After a few episodes the melodramatic writing and pacing that I often do not like about anime reared its ponderous head. There were 28 episodes to the series which could effectively be trimmed down to 14. Simply by making each shout and pregnant pause not so long. Making running time cuts like this would keep all the relevant plot. It would have less brooding, but maybe that stuff is part of the show’s appeal towards 90s Japanese teens.

Most characters either whisper or shout. Calm or exuberant. Especially the moody main character. They even made his moodiness a crucial part of the plot! Super moody protagonist aside, the acting bounces between calm and loud with little wiggle room. I suppose that could be just a case of translation rather than a problem endemic to anime.

Anime is still not a big draw for me. At least not anything more than any other type of TV series I can get from the library.
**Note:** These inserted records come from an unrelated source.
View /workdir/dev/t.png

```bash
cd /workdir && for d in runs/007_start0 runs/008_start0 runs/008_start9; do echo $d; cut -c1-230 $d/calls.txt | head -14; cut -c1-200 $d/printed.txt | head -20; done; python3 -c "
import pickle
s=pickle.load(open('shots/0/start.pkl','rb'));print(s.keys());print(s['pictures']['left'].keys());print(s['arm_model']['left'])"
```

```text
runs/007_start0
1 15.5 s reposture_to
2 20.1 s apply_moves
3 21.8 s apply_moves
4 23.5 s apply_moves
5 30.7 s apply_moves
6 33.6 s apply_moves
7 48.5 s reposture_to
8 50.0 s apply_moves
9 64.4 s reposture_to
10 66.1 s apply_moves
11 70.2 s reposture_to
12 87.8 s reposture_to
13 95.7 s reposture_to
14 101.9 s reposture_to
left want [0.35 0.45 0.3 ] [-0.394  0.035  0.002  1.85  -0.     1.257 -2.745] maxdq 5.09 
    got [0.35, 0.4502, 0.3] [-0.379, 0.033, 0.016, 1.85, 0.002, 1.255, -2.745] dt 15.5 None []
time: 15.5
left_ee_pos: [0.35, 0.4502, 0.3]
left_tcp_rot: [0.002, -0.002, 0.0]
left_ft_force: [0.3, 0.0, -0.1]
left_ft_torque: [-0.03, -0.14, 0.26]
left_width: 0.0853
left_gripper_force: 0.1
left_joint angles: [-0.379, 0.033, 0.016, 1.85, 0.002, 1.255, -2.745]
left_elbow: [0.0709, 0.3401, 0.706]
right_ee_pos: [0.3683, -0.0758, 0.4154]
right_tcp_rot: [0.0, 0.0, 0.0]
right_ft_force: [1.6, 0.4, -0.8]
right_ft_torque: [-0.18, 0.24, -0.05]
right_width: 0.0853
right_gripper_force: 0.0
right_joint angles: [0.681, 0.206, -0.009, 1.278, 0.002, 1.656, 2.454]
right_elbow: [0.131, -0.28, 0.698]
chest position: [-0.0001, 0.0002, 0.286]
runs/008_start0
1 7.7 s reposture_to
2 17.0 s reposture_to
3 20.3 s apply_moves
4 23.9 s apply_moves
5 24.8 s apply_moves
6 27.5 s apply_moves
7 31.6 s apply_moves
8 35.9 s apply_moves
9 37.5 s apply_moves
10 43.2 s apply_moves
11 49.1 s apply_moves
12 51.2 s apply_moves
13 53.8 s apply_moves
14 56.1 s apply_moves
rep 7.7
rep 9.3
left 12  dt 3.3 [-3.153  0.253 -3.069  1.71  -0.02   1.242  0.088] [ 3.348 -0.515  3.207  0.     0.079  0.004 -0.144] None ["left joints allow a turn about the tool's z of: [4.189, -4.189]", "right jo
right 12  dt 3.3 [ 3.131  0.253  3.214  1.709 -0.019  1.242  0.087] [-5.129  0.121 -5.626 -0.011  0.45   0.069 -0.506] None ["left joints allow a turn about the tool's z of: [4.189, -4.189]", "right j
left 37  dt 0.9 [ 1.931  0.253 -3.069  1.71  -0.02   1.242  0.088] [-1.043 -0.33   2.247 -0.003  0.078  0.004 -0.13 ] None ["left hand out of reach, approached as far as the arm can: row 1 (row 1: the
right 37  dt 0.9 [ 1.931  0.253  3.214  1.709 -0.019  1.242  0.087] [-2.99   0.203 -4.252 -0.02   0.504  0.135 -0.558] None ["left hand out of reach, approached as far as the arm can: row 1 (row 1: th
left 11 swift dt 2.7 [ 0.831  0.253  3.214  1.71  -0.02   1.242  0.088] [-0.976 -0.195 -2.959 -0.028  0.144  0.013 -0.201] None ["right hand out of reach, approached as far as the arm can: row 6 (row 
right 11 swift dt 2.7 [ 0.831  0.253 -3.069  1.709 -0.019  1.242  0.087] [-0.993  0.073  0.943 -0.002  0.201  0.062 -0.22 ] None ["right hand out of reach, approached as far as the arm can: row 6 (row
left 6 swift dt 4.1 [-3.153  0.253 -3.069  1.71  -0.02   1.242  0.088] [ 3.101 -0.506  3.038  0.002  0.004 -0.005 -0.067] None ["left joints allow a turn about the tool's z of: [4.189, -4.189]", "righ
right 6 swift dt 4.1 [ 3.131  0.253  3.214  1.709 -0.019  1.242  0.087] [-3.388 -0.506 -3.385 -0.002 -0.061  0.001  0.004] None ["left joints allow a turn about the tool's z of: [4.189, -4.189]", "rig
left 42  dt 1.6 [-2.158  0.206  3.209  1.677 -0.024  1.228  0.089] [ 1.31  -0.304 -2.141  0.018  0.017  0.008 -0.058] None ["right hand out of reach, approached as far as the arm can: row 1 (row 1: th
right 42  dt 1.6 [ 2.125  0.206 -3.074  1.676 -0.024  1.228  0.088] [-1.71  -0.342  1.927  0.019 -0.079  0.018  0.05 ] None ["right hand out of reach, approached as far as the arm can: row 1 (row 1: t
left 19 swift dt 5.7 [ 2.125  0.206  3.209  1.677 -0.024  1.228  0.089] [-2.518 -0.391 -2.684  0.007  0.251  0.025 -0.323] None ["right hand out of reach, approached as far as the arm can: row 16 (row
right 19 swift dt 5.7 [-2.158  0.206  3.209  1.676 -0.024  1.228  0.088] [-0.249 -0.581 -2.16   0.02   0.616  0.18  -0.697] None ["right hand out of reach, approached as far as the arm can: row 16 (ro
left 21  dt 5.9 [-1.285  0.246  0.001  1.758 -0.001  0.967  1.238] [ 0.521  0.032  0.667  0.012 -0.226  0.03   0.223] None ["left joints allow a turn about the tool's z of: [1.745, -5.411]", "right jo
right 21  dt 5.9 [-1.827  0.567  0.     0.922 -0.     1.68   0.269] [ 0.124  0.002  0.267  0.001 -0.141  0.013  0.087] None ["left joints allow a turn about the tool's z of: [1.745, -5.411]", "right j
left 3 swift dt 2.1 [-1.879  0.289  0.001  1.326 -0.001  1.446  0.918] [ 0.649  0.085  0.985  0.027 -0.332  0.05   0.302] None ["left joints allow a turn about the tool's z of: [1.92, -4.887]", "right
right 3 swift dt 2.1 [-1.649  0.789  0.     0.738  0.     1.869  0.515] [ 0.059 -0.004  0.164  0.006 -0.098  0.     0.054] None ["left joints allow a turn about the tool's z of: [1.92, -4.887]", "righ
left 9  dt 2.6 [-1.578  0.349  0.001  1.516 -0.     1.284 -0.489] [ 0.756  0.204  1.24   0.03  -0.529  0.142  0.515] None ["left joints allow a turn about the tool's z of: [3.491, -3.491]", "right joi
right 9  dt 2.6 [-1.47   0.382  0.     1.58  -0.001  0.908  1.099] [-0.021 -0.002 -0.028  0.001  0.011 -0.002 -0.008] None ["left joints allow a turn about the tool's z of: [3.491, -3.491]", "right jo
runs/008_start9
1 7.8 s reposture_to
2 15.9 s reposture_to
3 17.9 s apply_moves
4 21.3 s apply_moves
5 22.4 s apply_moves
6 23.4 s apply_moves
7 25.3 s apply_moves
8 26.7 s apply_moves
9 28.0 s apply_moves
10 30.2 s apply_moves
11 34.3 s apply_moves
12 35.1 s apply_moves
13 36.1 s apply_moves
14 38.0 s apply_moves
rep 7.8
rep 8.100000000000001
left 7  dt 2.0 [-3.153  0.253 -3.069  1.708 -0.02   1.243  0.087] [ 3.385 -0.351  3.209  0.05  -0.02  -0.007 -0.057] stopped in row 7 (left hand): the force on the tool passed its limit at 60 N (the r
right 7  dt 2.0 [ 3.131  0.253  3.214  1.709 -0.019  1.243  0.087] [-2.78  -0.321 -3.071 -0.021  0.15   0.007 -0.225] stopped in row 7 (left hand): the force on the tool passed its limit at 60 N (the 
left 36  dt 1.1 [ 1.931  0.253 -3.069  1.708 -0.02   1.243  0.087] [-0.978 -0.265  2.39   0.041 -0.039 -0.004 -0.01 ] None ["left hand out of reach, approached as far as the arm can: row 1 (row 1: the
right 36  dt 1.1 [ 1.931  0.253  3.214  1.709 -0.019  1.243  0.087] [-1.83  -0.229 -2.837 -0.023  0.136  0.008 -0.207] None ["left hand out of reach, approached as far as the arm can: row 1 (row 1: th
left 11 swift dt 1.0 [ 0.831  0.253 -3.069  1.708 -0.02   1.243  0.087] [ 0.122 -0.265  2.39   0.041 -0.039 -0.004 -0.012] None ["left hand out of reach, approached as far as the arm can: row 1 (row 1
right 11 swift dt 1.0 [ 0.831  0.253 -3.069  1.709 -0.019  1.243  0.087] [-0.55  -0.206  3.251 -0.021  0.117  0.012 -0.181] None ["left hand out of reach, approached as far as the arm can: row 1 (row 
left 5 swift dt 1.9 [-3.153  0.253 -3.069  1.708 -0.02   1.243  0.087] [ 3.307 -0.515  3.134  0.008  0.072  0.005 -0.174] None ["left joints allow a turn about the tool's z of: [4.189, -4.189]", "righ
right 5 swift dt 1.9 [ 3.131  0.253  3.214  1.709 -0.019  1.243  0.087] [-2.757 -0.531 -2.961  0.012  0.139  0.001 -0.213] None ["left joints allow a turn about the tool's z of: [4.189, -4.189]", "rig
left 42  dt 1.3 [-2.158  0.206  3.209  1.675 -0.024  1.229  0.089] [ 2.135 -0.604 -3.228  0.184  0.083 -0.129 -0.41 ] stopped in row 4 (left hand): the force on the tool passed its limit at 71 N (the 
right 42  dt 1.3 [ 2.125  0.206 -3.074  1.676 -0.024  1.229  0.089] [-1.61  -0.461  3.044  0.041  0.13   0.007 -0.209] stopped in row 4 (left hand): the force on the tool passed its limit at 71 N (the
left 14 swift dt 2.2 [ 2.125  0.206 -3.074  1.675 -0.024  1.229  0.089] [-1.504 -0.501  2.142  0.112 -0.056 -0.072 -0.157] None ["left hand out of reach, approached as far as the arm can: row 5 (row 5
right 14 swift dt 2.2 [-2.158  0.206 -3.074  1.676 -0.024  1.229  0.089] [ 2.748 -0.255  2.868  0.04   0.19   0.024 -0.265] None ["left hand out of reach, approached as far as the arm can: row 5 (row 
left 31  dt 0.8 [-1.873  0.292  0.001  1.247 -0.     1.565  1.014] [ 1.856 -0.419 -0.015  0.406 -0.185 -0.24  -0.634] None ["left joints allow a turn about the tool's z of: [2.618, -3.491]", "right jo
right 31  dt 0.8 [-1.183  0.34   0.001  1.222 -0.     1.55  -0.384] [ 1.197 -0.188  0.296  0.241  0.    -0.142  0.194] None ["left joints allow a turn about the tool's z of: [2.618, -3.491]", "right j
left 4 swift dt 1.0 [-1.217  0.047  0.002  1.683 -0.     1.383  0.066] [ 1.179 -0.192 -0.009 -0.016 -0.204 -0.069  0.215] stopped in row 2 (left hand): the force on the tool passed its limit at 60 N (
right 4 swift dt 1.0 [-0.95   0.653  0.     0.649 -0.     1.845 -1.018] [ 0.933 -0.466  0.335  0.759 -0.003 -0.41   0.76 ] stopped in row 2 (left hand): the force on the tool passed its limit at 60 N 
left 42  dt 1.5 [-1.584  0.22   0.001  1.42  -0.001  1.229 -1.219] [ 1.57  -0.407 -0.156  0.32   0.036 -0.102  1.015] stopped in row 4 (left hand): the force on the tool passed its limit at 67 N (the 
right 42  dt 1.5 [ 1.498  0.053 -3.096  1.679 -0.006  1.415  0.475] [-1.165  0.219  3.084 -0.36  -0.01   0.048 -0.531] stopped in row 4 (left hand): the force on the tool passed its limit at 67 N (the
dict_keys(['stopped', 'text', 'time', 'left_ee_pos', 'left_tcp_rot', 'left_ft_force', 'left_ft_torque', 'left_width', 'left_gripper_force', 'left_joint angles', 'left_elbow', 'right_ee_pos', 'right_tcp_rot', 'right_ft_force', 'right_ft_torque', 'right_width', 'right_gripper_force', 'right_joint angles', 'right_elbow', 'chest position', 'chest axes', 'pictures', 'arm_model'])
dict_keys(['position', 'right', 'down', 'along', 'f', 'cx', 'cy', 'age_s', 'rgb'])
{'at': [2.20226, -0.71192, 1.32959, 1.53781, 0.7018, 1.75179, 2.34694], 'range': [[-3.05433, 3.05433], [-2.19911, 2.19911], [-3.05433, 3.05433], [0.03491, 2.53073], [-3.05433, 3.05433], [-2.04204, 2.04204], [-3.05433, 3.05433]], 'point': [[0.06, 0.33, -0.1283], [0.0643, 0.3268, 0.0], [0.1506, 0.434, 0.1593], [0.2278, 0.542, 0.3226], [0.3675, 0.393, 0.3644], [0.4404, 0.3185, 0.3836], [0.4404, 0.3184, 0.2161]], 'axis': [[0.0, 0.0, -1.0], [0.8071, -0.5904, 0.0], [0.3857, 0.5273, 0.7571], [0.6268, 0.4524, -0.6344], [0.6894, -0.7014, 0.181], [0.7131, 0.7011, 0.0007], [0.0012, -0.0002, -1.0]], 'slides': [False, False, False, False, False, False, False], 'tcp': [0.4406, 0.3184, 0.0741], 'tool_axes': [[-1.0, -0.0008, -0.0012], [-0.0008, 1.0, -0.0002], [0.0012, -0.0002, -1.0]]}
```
What Blue Gender has (big robots, big bugs) might have persuaded me back in the 2000’s to watch had I known of the big robots and big bugs. Well designed ones that are supposed to be fighting each other on a near per episode basis.

The bugs kept consistently getting more impressive. Although the series ended with the cliche of having to kill some big ‘perfect’ bug to save the day, each bug was pretty cool looking. The robots stopped looking like pieces of modern military in the second half of the series. Then more and more like mecha in any anime. Sleek ones that fought with melee weapons.

Blue Gender has been a case of disappointment. There was promise in the beginning. The answers became deep if you were fourteen. The luster of its military robots faded quickly. What you have is twenty eighty 30 minute episodes of increasingly designed scary bug titans.